Natureza humana
Acordou de bruços, desnorteada. A mulher levantou-se com certo esforço e sentou-se na relva. Esteve deitada por tanto tempo que a sensação de equilibrar o próprio peso era estranha, engraçada até. Limpou os cabelos negros e curtos que estavam repletos de folhas e tentou se pôr de pé. Conseguiu.
— Eita — balbuciou, assustando-se com a própria voz. Fazia tempo que não ouvia a si mesma.

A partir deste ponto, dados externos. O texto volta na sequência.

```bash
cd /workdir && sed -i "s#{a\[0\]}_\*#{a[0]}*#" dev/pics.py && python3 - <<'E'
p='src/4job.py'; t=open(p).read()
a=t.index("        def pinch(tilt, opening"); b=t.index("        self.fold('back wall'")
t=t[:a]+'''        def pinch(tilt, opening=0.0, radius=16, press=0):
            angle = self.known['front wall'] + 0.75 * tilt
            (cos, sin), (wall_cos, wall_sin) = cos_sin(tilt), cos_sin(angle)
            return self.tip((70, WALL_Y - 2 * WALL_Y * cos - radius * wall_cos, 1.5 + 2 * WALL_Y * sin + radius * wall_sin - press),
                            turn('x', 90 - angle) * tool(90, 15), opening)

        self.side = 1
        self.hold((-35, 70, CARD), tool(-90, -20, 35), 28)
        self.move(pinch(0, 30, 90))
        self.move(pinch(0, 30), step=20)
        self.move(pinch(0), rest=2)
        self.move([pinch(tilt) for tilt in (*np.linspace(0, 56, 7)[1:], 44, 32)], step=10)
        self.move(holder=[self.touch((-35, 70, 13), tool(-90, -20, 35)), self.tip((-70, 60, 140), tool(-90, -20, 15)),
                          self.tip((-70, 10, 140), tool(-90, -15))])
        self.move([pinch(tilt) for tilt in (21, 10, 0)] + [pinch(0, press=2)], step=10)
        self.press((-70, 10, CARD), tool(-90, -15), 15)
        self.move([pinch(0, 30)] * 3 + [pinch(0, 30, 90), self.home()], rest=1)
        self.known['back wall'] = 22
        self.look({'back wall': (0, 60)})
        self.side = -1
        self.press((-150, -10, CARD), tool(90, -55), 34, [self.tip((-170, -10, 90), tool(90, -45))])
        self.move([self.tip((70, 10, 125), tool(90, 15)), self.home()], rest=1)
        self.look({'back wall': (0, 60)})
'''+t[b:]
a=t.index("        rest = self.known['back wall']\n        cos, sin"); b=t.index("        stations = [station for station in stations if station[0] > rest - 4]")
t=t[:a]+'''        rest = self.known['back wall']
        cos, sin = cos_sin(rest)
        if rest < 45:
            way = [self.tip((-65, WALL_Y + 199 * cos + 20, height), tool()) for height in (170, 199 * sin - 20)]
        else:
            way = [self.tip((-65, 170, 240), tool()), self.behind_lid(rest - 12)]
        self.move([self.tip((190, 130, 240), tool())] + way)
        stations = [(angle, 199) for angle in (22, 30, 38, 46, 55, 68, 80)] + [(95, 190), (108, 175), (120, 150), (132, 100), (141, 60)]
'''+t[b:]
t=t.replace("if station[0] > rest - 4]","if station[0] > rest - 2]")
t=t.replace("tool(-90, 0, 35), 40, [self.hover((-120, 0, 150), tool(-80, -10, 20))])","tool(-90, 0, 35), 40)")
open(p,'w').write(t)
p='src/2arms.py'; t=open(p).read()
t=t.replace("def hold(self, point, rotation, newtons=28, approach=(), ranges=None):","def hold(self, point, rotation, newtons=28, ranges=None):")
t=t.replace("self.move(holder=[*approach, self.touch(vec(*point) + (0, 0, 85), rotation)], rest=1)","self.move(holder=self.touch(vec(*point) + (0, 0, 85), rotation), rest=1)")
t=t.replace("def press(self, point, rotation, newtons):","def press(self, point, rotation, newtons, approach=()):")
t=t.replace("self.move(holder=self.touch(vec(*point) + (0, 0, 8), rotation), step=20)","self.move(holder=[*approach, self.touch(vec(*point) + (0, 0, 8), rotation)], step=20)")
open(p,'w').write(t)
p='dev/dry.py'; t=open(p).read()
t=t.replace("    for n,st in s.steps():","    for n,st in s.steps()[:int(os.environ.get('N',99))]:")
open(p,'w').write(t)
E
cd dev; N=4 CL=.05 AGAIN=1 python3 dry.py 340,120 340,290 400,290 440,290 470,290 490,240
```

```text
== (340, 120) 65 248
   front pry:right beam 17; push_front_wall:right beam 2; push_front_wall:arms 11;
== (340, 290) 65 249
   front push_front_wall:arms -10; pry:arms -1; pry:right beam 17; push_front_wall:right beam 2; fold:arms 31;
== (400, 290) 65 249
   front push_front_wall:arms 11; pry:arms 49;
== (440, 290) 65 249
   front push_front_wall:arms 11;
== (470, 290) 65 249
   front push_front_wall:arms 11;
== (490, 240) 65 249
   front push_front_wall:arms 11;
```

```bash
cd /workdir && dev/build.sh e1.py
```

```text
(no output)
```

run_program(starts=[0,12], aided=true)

Olhou ao redor e sua vista foi se habituando a claridade aos poucos. Esteve no escuro por alguns dias e a luz quente do sol já formava gotículas de suor em sua testa. Suas maçãs do rosto — que normalmente já se destacavam — adquiriam um tom avermelhado, contrastando com sua pele branca. Resmungou alguma ofensa ao calor e começou a caminhar. Levou a mão ao rosto por impulso, procurando algo cobrindo sua face, mas não encontrou. Deu de ombros, estava na mata de qualquer forma.
Levou os pés a frente de maneira ritmada com facilidade e felicidade. Já não sabia há quanto tempo havia caminhado em um bosque pela última vez. Ouvia o grasnar de pássaros, o zunido de insetos e o coaxar de alguns sapos. Olhou para seus pés descalços e sorriu, adorava a sensação da terra entre os dedos. Um grunhido chamou sua atenção, apressou-se em meio as árvores esparsas e alcançou uma pequena clareira.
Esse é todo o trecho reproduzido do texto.